Uniform distribution

Another topic that has seen a thorough development is the theory of uniform distribution mod 1. Take a sequence a₁, a₂, ... of real numbers and consider their fractional parts. That is, more abstractly, look at the sequence in R/Z, which is a circle. For any interval I on the circle we look at the proportion of the sequence's elements that lie in it, up to some integer N, and compare it to the proportion of the circumference occupied by I. Uniform distribution means that in the limit, as N grows, the proportion of hits on the interval tends to the 'expected' value. Hermann Weyl proved a basic result showing that this was equivalent to bounds for exponential sums formed from the sequence.
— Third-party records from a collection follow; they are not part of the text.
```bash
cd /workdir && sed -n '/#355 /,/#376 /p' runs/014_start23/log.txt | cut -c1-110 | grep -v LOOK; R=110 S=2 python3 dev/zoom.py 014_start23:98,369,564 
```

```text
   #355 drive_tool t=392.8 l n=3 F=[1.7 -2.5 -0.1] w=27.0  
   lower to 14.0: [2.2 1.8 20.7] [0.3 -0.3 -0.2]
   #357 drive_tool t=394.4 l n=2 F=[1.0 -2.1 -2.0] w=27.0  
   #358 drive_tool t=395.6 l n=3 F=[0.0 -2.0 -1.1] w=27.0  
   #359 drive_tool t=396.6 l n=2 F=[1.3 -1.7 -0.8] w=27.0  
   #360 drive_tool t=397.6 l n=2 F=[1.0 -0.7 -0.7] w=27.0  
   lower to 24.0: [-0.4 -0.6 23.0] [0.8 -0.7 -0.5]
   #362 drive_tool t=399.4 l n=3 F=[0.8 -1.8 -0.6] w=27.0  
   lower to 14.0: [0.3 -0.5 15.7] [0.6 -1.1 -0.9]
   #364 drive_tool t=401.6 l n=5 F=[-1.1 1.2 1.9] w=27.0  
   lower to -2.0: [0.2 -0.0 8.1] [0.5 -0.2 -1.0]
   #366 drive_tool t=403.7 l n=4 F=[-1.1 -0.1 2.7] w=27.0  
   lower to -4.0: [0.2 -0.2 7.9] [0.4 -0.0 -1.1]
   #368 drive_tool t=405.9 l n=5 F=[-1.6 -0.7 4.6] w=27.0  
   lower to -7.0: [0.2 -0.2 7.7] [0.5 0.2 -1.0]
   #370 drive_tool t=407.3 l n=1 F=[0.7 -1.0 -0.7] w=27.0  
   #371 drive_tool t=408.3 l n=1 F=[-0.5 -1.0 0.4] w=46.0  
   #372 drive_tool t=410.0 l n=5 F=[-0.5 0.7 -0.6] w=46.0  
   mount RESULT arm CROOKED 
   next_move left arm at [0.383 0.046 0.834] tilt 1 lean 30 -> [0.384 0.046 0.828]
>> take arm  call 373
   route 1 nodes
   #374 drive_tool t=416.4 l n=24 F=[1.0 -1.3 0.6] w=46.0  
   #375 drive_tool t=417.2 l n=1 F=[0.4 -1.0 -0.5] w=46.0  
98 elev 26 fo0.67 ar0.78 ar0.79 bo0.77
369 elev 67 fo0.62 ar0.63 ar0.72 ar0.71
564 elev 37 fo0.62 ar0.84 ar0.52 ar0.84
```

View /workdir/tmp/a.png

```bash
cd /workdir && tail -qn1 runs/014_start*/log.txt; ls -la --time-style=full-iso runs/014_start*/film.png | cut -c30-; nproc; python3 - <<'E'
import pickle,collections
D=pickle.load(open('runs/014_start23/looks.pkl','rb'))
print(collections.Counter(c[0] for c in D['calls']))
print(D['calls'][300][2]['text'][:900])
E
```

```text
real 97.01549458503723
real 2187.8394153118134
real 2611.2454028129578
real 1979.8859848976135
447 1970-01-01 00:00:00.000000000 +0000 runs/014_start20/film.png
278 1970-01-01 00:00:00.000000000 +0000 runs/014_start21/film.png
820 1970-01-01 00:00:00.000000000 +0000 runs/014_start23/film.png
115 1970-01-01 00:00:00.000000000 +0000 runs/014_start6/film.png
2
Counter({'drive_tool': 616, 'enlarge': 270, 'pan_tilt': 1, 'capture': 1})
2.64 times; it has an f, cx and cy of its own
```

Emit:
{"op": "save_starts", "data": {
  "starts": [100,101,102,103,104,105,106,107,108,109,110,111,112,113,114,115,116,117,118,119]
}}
This showed that Diophantine approximation results were closely related to the general problem of cancellation in exponential sums, which occurs throughout analytic number theory in the bounding of error terms.
Related to uniform distribution is the topic of irregularities of distribution, which is of a combinatorial nature.

Unsolved problems

There are still simply-stated unsolved problems remaining in Diophantine approximation, for example the Littlewood conjecture and the Lonely runner conjecture. It is also unknown if there are algebraic numbers with unbounded coefficients in their continued fraction expansion.

Recent developments

In his plenary address at the International Mathematical Congress in Kyoto (1990), Grigory Margulis outlined a broad program rooted in ergodic theory that allows one to prove number-theoretic results using the dynamical and ergodic properties of actions of subgroups of semisimple Lie groups. The work of D.Kleinbock, G.Margulis, and their collaborators demonstrated the power of this novel approach to classical problems in Diophantine approximation. Among its notable successes are the proof of the decades-old Oppenheim conjecture by Margulis, with later extensions by Dani and Margulis and Eskin–Margulis–Mozes, and the proof of Baker and Sprindzhuk conjectures in the Diophantine approximations on manifolds by Kleinbock and Margulis. Various generalizations of the above results of Aleksandr Khinchin in metric Diophantine approximation have also been obtained within this framework.